Vídeo da marca de produtos para limpezas da P&G, exibido no big game de 2018, é apontado como um dos mais inovadores da história da final

Luiz Gustavo Pacete
28 de janeiro de 2020 - 6h00

 

Kiko Mattoso, criativo brasileiro que participou do anúncio: “criar para o Super Bowl é bem extenuante porque são rodadas e mais rodadas explorando diferentes territórios” (Crédito: Reprodução)

O ano de 2018 foi emblemático para a P&G em Cannes. Na ocasião, a empresa levou vários leões para a casa em função do sucesso do vídeo “It’s a Tide Ad” que foi ao ar no intervalo do Super Bowl. Para os profissionais consultados por Meio & Mensagem sobre as campanhas mais inovadoras da final da NFL nos últimos anos, o “It’s a Tide Ad” está na lembrança da maioria e por motivos distintos. Ao usar a metalinguagem e falar da publicidade utilizando a própria publicidade, Tide conseguiu, naquele ano, se destacar em meio a uma disputa acirrada por atenção.

Felix Del Valle, CCO da Ogilvy, explica que o comercial teve uma premissa básica de hackear a atenção e o espaço de todos os outros anúncios exibidos naquela final. “Dizendo que todos os comerciais eram um ‘Tide Ad’, eles conseguiram expandir o impacto tendo em vista que cada anúncio daquele break que mostrasse alguém de roupa limpa também seria considerado um comercial de Tide”. Rafael Donato, CCO da David, entende que esse comercial teve uma capacidade de expandir o alcance da marca e André Marques, CCO da WMcCann, ressalta a escala do conteúdo. “Essa campanha trolou o formato clichê de anúncios de outras indústrias para vender sabão. Muita diversão e leveza numa categoria que há tempos não impactava com uma mensagem.”, diz Marques.

Kiko Mattoso, diretor criativo na TBWA\Chiat\Day, e um dos brasileiros que participou da criação da campanha, afirma que o briefing era “fazer algo melhor do que a campanha do ano anterior, o ‘Bradshaw Stain’, que já havia rendido 10 leões em Cannes, ou seja, a barra já tava na lua. Um job como o do Super Bowl é bem extenuante porque são rodadas e mais rodadas explorando diferentes territórios, experimentado todo tipo de ideia para garantir que o resultado final vai ser o melhor possível.”

“Não sei se existe uma fórmula para fazer um bom Super Bowl, mas no geral como o público é muito vasto e diverso, a tendência é fazer algo popular, que seja fácil entender pra todo mundo e não só para um grupo específico de pessoas.
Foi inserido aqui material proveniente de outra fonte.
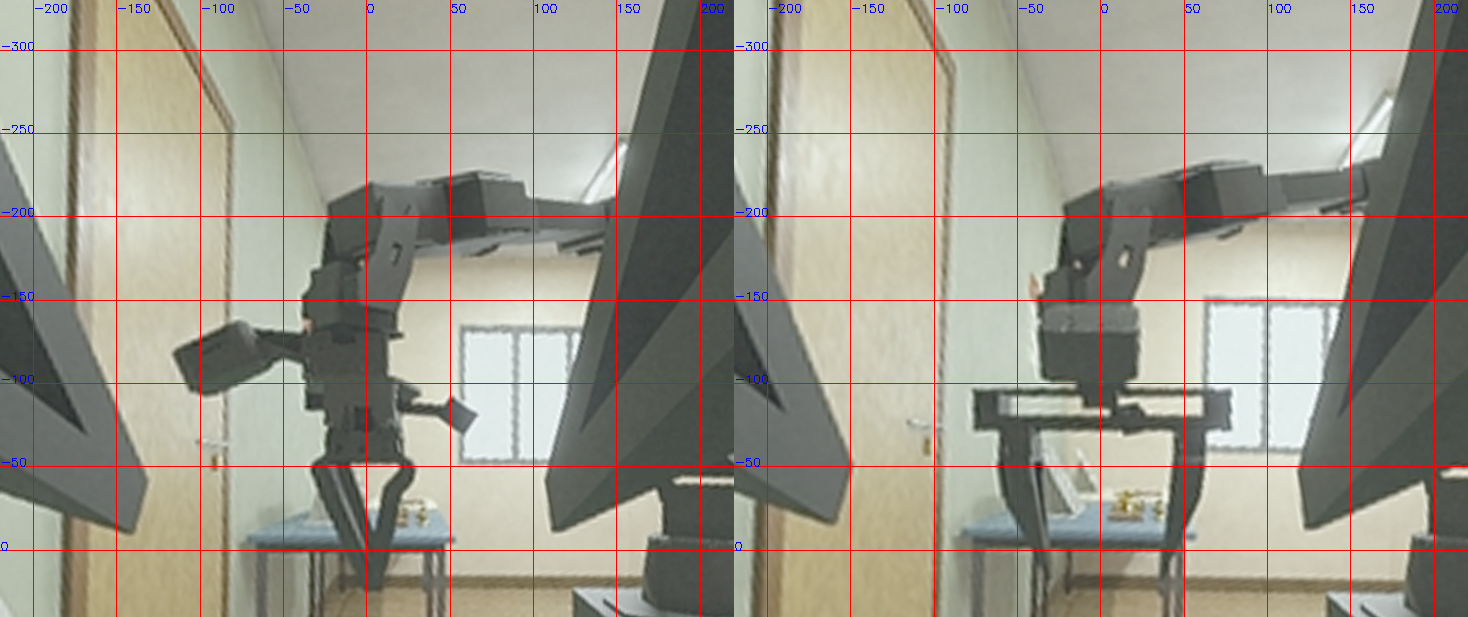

Então quando surgiu a ideia, parecia um pouco complicada de assimilar já que o público teria que entender que todo comercial que eles estivessem vendo que mostrasse gente com roupa limpa seria um comercial de Tide. Essa dúvida com certeza rolou, então a gente sabia que seria melhor ter outros comerciais menores só para relembrar as pessoas e a forma como fizemos isso foi transformando tudo num jogo de adivinhação”, explica Mattoso.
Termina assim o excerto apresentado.